Another directive warned officers in Newark, N.J., not to patrol alone and to avoid people looking for confrontations. At the same time, a memo from an NYPD chief asked officers to avoid fanning rage by limiting comments “via all venues, including social media, to expressions of sorrow and condolence.”

The slayings come at a tense time. Police nationwide are being criticized for months for their tactics, following Garner’s death in a New York officer’s chokehold and Brown’s fatal shooting in Ferguson, Mo. Protests erupted in recent weeks after grand juries declined to charge the officers involved.
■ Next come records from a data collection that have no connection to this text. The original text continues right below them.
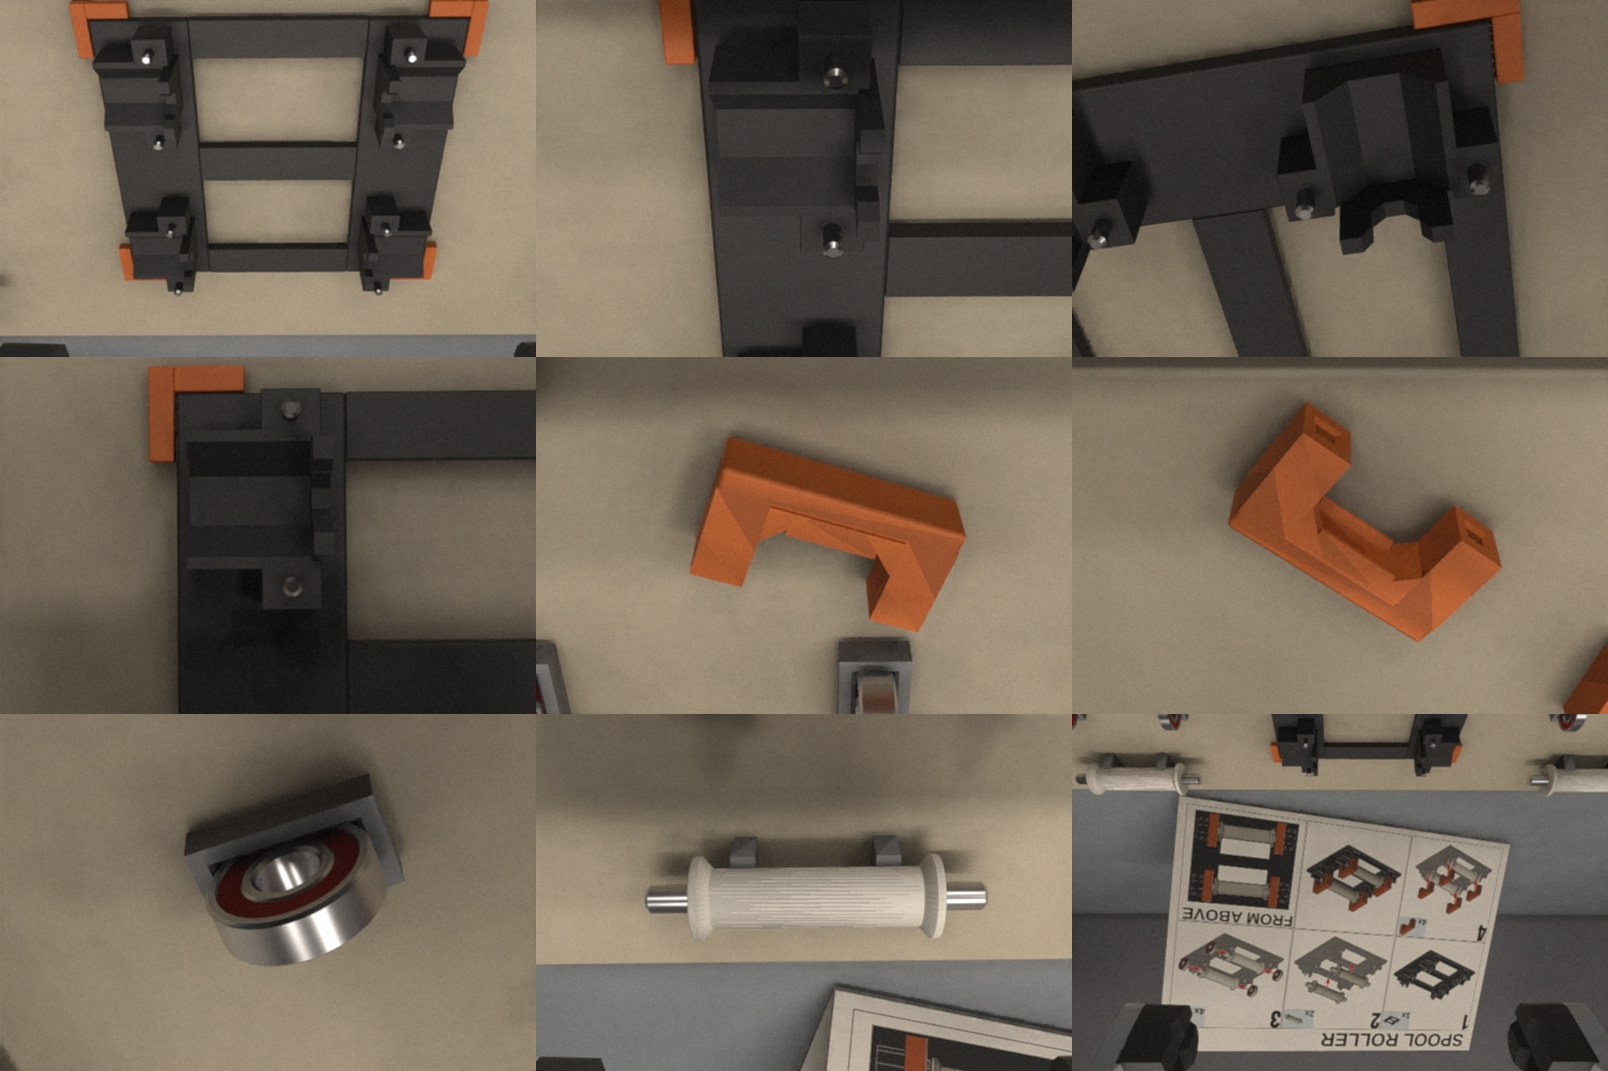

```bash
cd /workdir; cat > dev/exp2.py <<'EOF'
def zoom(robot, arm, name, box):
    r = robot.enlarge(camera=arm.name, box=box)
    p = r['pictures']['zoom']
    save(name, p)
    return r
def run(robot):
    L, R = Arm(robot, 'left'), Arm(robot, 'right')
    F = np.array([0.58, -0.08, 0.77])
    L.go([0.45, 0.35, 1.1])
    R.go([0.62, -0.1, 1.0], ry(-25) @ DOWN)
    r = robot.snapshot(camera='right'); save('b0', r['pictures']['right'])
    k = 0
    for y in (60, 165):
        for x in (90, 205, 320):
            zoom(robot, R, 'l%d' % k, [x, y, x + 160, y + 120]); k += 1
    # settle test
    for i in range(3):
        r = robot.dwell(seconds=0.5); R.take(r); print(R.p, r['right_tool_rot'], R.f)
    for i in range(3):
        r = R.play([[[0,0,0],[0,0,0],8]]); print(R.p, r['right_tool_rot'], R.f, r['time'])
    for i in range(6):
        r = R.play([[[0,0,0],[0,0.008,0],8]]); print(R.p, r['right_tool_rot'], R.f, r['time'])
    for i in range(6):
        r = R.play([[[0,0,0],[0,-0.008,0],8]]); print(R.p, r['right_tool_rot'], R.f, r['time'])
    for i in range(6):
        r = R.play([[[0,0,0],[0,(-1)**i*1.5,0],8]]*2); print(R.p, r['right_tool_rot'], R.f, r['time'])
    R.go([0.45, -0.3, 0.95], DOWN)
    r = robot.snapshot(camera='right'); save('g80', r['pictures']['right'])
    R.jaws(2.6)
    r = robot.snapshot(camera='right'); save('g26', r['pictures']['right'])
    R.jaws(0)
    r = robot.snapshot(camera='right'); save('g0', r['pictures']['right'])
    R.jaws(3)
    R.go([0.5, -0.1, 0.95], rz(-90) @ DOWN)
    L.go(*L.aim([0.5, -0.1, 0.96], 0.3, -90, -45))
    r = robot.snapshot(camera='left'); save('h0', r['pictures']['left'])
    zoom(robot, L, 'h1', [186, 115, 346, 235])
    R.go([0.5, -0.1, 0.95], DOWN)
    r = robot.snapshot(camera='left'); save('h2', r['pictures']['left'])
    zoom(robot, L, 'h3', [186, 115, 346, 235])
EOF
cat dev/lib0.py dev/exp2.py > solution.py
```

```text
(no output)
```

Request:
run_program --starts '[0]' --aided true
New York City Police Commissioner William Bratton and Mayor Bill de Blasio attended Sunday Mass at St. Patrick’s Cathedral, where Cardinal Timothy Dolan called for calm. Bratton later visited the families of both officers and laid flowers at a makeshift memorial at the site of the slayings.

“It’s a reflection that the community cares about the cops,” said Bratton, adding that the memorial was “very appropriate.”

Brooklyn Borough President Eric Adams also visited the memorial, calling on protest organizers to “hold off on any type of protest until these officers are laid to rest in a peaceful manner.”

The family of slain Officer Rafael Ramos also appealed for peace in the days ahead.

Cousin Ronnie Gonzalez said the family has already forgiven the gunman. “He’s in the hands of God now,” he said. “We don’t believe in vengeance; we just forgive.”

At an appearance with the Rev. Al Sharpton, Garner’s mother expressed her dismay over the killings of the officers.

“I’m standing here in sorrow about losing those two police officers. That was definitely not our agenda,” Gwen Garner said.

“We are going in peace, and anyone who’s standing with us, we want you to not use Eric Garner’s name for violence because we are not about that,” she added. “These two police officers lost their lives senselessly and our condolence to the family and we stand with the families.”